WAYLAND, Mass. — When the First Parish church in Wayland filled to its capacity of 400 on Saturday afternoon, over one hundred family members and friends braved the pouring rain to stand by a row of open windows and listen to the memorial service of Marina Keegan ’12.
Family and friends travelled from as far as Wyoming and Minnesota to pay respects to Keegan, who died May 27 in a car accident near Dennis, Mass. Several of Keegan’s close friends spoke during the service, with most telling anecdotes about her writing, acting and influence on their own lives, and others performing songs in tribute. Keegan’s father, Kevin Keegan, thanked attendees and said the outpouring of support from people around the country has helped his family cope with its loss.

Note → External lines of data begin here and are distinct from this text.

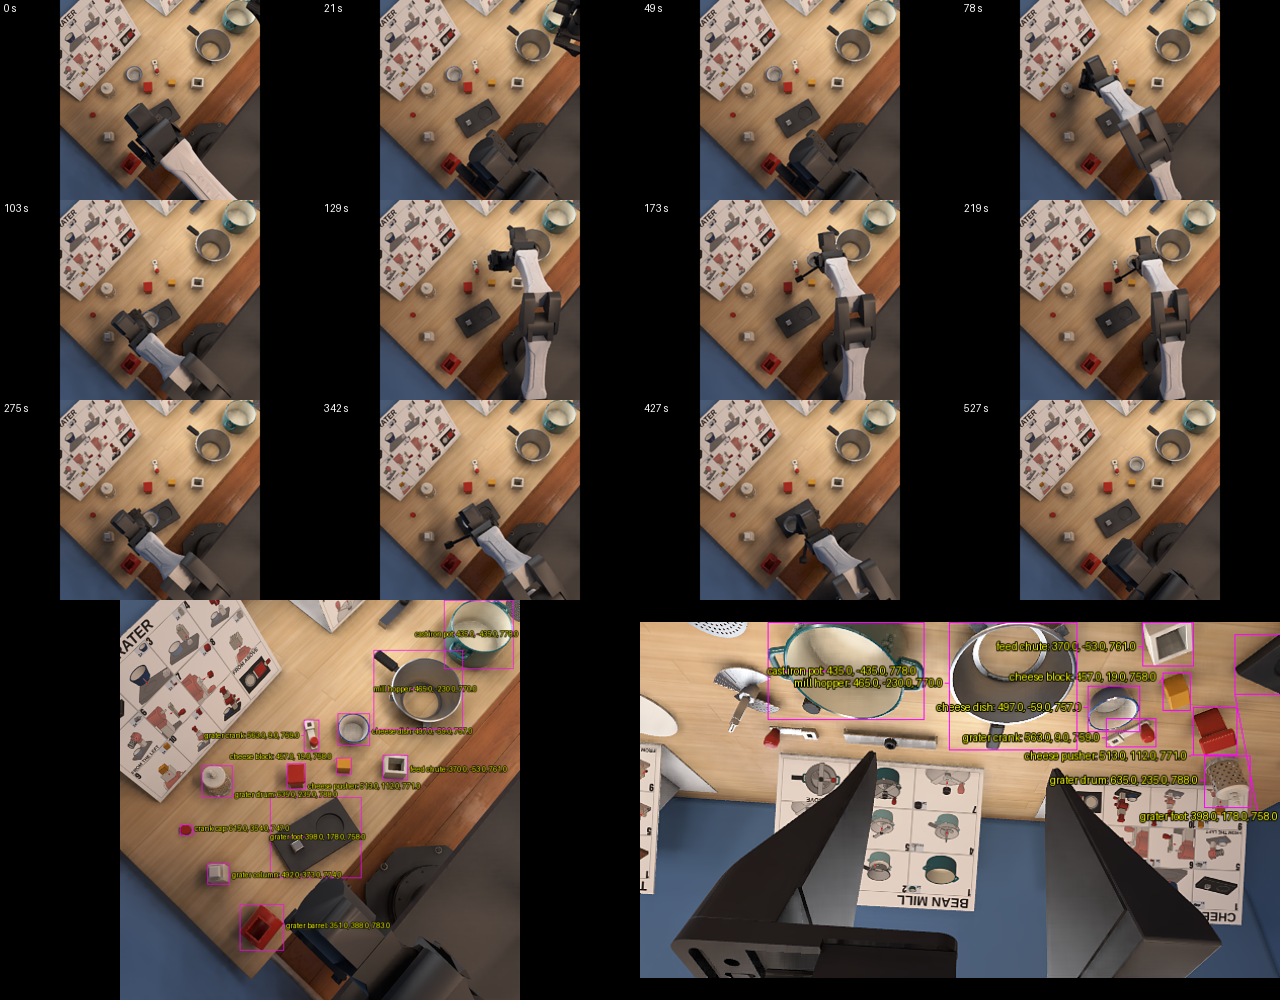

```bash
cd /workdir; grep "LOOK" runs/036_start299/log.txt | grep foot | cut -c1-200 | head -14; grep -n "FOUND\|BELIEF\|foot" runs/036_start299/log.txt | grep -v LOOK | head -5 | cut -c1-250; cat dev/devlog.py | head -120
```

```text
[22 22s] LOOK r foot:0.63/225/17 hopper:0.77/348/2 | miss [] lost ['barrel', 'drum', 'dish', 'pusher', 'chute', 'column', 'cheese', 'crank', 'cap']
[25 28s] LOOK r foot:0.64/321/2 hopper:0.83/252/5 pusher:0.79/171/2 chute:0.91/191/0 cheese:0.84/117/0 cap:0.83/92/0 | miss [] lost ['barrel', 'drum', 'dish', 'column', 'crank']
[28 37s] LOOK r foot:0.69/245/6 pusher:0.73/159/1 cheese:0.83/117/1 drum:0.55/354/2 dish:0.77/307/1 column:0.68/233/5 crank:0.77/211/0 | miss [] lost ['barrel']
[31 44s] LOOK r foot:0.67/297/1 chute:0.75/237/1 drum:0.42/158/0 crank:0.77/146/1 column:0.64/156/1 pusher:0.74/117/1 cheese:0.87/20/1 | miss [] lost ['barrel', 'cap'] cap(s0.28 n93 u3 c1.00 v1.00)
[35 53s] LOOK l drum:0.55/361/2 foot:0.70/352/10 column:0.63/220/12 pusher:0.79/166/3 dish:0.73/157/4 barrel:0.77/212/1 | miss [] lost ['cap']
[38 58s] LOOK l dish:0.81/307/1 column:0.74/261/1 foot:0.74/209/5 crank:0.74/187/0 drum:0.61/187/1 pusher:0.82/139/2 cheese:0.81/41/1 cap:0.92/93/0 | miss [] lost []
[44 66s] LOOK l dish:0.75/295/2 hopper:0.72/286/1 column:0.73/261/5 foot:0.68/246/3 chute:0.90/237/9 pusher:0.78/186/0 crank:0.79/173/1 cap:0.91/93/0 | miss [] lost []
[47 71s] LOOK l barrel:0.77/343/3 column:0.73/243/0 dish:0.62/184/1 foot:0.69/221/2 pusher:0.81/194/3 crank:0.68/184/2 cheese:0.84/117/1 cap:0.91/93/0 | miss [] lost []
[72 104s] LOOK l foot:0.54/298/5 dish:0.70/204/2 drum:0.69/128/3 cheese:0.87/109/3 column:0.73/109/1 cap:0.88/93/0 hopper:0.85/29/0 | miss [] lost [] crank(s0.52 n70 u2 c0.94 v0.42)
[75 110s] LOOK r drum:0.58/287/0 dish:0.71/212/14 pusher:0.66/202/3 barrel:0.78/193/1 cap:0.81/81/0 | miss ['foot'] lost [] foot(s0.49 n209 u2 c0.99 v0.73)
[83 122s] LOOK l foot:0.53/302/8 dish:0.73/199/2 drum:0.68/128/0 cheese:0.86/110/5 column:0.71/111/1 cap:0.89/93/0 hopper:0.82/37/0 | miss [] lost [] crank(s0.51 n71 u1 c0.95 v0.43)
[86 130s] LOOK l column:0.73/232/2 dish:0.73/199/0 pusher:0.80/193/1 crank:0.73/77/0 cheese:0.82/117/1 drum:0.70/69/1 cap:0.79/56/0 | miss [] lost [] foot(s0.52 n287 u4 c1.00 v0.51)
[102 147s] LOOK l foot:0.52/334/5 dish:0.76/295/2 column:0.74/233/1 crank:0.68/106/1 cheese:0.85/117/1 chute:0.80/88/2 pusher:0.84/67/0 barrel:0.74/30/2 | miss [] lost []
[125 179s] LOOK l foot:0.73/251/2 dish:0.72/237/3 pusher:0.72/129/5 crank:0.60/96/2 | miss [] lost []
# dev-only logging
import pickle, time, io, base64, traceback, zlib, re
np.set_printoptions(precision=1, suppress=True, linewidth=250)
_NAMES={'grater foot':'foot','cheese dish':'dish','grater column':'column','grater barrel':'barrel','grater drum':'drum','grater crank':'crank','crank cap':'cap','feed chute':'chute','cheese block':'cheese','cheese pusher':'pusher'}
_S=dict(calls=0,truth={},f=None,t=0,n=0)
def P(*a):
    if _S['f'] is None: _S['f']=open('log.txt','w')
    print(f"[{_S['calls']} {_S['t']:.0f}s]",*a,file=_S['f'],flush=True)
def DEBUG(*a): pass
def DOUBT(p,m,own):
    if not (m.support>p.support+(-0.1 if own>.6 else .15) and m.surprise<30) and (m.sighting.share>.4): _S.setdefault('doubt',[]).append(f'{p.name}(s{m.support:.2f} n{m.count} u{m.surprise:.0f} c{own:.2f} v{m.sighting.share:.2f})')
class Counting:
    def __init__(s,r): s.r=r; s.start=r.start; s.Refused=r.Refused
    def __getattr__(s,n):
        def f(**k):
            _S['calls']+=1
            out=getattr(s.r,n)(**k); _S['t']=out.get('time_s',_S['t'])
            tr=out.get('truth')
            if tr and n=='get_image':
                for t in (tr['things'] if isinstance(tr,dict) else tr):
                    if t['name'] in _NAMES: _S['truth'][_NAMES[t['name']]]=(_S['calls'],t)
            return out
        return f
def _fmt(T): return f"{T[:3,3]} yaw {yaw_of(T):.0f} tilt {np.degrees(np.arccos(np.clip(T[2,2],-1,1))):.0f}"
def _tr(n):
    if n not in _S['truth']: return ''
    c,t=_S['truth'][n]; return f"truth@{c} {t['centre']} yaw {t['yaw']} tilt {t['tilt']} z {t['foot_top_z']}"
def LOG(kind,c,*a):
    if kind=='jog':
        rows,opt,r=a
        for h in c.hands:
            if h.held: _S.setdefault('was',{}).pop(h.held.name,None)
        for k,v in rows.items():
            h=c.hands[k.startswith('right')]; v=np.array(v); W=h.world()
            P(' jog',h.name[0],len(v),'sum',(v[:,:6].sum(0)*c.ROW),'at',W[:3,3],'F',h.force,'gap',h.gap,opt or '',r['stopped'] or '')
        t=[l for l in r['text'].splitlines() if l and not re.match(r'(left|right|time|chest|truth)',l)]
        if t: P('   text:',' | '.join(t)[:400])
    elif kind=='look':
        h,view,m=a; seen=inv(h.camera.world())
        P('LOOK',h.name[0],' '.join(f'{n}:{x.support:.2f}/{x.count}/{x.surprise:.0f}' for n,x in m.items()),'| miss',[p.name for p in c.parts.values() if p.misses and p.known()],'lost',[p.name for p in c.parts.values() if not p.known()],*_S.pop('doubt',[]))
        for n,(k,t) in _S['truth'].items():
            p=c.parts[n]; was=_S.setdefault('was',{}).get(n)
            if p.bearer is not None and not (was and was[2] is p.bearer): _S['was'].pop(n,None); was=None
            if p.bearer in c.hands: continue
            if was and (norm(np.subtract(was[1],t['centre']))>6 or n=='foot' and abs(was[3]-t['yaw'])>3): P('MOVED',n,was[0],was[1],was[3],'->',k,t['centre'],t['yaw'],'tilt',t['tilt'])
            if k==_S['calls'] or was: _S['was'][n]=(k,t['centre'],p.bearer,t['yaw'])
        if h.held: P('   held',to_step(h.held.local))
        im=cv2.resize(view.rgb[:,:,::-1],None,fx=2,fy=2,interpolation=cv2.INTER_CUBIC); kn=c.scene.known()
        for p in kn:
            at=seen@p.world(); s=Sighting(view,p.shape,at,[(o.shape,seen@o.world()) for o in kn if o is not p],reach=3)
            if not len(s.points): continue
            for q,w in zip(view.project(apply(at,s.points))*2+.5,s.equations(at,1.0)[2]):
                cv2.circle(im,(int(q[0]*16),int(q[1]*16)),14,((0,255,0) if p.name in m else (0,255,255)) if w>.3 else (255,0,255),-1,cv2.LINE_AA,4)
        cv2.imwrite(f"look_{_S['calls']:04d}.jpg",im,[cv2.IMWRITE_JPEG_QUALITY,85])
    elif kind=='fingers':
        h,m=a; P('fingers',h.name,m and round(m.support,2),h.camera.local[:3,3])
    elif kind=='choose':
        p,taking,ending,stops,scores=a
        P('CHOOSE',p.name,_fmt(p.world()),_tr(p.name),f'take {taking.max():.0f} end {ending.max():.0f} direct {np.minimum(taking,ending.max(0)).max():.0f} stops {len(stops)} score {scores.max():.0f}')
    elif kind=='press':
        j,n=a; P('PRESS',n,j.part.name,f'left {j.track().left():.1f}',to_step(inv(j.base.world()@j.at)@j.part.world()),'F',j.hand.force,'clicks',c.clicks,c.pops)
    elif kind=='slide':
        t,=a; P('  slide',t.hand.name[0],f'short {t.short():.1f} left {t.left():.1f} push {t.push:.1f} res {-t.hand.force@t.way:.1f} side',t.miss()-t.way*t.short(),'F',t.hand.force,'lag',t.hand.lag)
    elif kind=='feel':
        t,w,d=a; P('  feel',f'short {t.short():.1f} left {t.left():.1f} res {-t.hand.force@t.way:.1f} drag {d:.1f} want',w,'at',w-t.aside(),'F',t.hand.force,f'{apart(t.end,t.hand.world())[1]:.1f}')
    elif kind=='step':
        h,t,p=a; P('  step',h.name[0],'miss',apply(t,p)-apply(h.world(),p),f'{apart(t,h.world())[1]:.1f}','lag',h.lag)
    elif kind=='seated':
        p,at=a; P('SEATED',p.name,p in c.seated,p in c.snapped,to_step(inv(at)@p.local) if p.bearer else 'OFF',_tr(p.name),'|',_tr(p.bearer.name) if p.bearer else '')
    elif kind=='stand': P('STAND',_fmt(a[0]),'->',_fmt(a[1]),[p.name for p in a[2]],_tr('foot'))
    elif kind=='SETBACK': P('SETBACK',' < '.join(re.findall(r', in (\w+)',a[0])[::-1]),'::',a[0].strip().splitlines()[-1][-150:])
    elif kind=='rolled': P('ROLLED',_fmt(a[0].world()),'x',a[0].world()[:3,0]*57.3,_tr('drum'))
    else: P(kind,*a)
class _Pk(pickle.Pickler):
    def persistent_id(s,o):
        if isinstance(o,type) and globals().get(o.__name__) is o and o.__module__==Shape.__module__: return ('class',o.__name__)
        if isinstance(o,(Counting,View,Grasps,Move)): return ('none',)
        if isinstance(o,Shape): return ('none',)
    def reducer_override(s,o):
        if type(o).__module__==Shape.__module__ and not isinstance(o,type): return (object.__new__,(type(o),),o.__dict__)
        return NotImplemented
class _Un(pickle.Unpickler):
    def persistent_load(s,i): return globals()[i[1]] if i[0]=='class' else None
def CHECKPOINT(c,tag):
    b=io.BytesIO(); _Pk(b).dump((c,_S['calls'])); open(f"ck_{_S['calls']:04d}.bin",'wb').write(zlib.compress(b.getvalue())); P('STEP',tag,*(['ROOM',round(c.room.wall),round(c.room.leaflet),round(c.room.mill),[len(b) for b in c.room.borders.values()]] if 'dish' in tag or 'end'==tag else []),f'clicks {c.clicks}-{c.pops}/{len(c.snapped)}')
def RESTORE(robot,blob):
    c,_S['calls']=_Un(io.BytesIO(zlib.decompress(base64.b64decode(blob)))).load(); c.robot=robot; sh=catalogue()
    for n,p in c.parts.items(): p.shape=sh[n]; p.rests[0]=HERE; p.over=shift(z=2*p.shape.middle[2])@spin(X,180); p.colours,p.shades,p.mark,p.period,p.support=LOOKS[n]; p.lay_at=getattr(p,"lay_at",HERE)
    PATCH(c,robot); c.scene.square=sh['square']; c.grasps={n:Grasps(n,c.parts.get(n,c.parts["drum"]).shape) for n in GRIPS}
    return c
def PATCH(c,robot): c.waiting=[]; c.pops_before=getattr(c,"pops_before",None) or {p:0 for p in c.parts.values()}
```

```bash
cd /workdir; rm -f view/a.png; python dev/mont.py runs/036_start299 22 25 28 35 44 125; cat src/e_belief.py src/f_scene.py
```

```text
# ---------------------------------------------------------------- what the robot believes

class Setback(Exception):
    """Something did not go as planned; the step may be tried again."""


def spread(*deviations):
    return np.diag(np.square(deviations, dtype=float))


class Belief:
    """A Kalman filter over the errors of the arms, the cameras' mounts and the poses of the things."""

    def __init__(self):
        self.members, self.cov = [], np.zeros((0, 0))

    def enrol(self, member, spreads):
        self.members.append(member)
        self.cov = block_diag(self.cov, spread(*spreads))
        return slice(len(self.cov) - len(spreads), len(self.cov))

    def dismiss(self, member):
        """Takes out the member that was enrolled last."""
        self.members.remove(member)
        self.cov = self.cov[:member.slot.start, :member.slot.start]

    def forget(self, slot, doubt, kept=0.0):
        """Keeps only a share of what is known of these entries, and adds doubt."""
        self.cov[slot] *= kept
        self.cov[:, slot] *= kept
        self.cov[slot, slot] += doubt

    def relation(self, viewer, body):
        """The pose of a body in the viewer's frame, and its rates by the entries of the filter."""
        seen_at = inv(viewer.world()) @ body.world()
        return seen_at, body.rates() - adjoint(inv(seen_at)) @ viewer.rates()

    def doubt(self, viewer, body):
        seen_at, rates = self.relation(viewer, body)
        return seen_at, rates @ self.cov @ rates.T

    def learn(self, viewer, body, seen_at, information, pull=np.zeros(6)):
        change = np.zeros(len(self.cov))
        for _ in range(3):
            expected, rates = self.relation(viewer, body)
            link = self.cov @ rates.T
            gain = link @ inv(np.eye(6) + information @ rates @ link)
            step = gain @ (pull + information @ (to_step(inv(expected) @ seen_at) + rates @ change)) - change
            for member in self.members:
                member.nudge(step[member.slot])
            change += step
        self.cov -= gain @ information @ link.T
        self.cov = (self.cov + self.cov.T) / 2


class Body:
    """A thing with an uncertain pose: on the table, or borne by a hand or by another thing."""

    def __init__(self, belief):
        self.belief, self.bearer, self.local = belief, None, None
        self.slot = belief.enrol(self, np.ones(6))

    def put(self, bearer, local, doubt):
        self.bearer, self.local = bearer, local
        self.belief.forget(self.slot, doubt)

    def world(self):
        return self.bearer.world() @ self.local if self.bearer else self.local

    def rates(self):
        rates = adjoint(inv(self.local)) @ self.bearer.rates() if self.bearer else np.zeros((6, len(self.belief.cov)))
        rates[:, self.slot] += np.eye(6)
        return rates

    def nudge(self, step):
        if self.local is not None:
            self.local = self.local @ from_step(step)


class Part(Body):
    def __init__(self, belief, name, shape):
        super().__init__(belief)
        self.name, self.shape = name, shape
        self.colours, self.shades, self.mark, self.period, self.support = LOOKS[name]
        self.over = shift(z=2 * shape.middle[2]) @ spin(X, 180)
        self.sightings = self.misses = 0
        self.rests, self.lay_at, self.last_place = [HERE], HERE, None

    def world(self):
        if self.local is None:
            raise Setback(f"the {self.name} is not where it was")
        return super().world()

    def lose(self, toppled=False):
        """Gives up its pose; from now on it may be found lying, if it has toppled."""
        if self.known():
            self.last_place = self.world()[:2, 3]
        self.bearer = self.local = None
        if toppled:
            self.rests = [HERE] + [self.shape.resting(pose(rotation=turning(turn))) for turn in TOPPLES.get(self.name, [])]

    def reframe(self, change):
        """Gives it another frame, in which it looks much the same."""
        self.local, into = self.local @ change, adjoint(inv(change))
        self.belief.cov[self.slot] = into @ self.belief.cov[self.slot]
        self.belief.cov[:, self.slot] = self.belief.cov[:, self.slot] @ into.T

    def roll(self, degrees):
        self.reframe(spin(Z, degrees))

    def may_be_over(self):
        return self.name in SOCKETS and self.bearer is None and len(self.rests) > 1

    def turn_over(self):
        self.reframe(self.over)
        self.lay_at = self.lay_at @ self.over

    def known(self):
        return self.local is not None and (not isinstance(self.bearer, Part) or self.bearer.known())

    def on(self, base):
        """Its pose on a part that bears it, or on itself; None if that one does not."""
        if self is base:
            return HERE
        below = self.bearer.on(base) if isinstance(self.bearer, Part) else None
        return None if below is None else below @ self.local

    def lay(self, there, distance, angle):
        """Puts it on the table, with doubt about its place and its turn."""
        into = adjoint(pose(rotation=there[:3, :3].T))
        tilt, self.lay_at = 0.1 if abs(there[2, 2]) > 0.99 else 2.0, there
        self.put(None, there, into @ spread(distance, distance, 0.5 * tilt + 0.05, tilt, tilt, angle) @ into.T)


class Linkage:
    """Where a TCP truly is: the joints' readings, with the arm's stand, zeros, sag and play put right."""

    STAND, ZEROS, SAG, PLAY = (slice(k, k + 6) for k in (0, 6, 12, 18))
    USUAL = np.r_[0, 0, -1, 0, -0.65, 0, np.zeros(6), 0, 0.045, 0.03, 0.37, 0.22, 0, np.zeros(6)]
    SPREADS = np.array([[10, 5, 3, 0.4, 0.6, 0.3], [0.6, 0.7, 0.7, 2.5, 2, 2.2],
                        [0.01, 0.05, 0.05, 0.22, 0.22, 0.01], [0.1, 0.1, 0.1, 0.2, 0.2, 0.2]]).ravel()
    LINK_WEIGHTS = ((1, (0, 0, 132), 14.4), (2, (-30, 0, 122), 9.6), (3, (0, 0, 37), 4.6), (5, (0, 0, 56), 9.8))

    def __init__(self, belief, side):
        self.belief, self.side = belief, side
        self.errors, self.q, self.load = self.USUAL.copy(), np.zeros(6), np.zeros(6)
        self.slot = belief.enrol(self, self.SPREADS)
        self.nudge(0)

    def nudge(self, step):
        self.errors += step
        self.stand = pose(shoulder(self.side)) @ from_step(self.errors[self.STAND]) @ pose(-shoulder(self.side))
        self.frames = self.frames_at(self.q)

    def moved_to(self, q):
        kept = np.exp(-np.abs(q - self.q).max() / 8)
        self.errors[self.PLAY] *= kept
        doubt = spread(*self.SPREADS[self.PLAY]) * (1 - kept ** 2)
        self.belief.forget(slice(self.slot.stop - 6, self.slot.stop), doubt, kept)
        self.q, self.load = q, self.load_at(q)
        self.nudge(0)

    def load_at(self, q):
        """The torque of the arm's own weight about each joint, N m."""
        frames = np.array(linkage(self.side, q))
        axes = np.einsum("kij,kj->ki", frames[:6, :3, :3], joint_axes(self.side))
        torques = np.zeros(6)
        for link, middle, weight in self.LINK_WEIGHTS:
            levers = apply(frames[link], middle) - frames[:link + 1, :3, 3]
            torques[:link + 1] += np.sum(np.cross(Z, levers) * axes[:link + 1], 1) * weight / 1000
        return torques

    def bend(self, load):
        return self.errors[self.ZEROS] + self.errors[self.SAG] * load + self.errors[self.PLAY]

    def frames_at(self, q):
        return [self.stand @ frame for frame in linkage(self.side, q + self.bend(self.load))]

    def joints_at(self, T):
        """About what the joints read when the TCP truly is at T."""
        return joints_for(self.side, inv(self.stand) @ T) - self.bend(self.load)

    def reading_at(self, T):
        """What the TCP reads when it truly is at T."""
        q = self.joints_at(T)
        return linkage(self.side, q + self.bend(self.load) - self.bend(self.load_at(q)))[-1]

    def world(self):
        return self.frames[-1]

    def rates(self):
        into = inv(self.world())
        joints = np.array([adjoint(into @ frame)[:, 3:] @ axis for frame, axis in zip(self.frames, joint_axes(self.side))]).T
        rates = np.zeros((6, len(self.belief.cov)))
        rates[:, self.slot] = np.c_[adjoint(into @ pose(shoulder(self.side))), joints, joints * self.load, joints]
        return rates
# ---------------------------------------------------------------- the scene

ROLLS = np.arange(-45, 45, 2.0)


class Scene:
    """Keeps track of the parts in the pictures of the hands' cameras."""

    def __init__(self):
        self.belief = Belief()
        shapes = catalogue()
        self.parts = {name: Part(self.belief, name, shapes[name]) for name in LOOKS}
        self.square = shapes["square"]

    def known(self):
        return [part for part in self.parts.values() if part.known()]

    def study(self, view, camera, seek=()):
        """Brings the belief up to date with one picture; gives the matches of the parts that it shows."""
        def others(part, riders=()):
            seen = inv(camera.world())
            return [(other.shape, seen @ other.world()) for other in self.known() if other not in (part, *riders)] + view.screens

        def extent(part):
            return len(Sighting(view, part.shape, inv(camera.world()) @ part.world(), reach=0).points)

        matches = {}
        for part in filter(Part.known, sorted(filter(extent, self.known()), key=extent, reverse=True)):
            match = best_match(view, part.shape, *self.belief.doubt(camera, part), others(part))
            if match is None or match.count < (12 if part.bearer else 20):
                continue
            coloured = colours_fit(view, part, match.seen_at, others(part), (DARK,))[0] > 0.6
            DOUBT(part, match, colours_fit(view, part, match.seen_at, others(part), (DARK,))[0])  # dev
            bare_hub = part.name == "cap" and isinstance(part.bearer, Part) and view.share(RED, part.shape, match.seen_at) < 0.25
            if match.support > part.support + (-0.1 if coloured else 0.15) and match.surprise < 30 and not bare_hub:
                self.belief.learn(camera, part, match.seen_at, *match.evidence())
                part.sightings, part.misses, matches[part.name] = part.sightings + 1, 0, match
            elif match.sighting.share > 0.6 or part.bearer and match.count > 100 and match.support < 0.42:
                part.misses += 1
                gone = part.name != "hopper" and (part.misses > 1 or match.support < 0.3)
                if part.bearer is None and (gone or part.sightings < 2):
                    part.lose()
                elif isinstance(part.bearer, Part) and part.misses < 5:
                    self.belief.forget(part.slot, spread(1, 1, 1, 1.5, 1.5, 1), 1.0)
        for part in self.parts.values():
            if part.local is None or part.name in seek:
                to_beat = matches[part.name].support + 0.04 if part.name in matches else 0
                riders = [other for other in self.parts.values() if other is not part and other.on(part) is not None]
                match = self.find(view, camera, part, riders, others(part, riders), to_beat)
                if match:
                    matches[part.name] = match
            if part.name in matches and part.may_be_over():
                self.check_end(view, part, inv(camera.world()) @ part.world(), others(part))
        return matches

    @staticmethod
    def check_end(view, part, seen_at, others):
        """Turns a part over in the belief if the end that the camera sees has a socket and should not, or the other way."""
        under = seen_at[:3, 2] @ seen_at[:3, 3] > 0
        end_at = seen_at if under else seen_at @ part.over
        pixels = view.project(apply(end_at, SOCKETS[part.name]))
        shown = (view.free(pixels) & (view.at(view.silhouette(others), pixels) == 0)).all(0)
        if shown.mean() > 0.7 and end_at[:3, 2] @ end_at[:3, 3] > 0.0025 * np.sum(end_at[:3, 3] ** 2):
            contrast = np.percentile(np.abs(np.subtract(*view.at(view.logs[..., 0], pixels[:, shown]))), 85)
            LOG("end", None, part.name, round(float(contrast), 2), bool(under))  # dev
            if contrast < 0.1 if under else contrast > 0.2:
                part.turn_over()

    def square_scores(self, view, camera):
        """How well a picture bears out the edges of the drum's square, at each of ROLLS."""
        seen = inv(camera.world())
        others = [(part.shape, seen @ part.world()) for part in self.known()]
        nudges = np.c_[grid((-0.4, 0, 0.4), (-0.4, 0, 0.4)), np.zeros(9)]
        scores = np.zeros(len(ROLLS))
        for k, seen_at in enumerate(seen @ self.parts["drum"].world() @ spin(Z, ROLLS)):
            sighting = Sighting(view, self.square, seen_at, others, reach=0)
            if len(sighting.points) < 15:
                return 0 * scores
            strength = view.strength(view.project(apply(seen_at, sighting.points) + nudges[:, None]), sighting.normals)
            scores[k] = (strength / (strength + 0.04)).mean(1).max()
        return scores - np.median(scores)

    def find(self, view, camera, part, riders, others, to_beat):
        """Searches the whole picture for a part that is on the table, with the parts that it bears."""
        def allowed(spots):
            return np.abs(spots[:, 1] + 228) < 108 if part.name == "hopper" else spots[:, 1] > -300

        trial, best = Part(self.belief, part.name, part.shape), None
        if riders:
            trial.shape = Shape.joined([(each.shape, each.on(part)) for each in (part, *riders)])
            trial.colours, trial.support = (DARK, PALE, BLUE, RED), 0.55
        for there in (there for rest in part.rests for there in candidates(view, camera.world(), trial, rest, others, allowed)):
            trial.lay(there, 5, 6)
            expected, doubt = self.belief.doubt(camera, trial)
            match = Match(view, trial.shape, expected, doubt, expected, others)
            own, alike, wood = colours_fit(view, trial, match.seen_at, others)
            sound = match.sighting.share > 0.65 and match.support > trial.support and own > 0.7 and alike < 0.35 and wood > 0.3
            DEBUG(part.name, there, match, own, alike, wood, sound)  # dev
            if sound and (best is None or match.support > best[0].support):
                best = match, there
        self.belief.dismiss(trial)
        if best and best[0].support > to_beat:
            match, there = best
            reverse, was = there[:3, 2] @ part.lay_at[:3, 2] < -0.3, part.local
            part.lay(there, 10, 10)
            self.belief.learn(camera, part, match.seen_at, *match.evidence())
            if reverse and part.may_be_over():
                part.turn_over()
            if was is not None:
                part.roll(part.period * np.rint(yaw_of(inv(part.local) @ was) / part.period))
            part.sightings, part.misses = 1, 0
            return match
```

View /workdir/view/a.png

“I am fortunate that I don’t have to move from my safe haven where I have found the other side of loneliness,” her father said. “When you see a tear in my eye, it’s not because I miss Marina. It’s because I am overcome with gratitude and love that I have for you, for all of you.”
Those in attendance were given a pamphlet with excerpts from Keegan’s writing, including her WEEKEND cover “Even artichokes have doubts,” her second place 2011 Wallace Prize piece “Reading aloud” and her 2012 commencement essay “The Opposite of Loneliness.”
The latter has been read on the News’ website by over one million people, the highest view count of any piece since the News began publishing online. Several speakers at the service discussed the piece and the national fame it has brought Keegan in the days after her death.
“I knew she would be famous, but death made her famous fast,” Anne Fadiman, Keegan’s former teacher and Yale’s Francis Writer in Residence, said in her remarks.
Fadiman said she feared fame was “blurring [Keegan’s] outline.” She urged attendees to remember both Marinas: the elegant writer, as seen in the now iconic photograph of Keegan in a Yale sweater and yellow jacket, but also the “strong, fierce, witty woman” Keegan was in her daily life.
Luke Vargas, a close friend of Keegan’s, said she was compassionate and “drawn to the warmth of others.” He recalled a message Keegan sent him: “I’m honored that you’ve shared your happiness with me. I promise to keep it bottled, sip slightly from your supply and hand it back to you if ever you should forget you have it.”
“I’ll hold on to those words forever, but I know I’m far from the only one whose happiness Marina was guarding, far from the only one who trusted Marina,” he said. “Marina, thank you for guarding my happiness.”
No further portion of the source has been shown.